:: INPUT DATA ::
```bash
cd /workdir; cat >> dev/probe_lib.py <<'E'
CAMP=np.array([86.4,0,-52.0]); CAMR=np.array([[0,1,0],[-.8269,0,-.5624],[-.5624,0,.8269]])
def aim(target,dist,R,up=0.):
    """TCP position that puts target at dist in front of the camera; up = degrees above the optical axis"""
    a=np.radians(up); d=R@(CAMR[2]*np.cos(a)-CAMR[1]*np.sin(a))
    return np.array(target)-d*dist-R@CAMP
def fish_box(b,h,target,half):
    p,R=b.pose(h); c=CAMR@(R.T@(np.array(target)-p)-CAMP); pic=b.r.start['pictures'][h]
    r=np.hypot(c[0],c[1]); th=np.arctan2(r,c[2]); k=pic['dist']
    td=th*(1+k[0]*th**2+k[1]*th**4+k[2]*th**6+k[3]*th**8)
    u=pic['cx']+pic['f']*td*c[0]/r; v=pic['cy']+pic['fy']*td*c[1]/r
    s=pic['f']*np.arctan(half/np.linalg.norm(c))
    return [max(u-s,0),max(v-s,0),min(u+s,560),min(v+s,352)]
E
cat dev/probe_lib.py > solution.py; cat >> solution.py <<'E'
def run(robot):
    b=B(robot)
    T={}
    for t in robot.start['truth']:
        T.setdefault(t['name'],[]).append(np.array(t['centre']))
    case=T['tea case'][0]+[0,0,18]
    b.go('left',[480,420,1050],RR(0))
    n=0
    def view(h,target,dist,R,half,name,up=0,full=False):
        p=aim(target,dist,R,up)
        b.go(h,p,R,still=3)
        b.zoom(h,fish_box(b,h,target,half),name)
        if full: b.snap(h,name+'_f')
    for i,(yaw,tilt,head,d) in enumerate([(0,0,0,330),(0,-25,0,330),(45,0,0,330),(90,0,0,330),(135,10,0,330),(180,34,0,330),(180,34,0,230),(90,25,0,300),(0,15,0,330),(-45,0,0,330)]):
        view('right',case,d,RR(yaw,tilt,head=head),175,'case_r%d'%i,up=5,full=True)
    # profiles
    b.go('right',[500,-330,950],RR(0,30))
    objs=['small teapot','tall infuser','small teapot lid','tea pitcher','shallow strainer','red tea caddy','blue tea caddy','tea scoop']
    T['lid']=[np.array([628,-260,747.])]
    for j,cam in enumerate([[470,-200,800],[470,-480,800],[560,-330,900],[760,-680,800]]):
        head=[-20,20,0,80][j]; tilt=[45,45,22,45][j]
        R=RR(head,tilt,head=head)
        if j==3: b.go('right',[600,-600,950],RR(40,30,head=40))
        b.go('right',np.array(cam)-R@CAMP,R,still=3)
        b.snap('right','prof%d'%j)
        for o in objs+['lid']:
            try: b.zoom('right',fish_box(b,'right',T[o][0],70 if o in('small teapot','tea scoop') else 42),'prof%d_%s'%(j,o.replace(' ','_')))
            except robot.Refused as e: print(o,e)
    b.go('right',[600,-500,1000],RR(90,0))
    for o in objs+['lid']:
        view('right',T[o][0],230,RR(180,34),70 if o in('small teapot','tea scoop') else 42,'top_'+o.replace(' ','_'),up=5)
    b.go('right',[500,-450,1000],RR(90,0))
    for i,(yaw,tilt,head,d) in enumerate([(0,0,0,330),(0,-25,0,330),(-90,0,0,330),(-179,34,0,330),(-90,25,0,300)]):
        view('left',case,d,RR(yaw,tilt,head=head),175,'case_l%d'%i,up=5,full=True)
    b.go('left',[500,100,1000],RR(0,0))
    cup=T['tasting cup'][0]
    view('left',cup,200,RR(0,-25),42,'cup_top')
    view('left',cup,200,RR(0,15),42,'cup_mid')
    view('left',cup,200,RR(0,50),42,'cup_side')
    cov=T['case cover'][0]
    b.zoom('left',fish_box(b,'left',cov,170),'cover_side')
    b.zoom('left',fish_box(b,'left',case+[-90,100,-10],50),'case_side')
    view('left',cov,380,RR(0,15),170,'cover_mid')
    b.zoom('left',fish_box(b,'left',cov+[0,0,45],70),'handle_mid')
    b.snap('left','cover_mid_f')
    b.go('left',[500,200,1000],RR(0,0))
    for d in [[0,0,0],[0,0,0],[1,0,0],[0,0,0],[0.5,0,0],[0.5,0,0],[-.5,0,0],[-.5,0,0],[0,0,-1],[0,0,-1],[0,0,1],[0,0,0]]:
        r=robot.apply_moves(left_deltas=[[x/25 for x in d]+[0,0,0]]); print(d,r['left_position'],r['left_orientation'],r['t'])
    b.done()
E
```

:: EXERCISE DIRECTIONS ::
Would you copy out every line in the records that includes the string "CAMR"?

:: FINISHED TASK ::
CAMP=np.array([86.4,0,-52.0]); CAMR=np.array([[0,1,0],[-.8269,0,-.5624],[-.5624,0,.8269]])
    a=np.radians(up); d=R@(CAMR[2]*np.cos(a)-CAMR[1]*np.sin(a))
    p,R=b.pose(h); c=CAMR@(R.T@(np.array(target)-p)-CAMP); pic=b.r.start['pictures'][h]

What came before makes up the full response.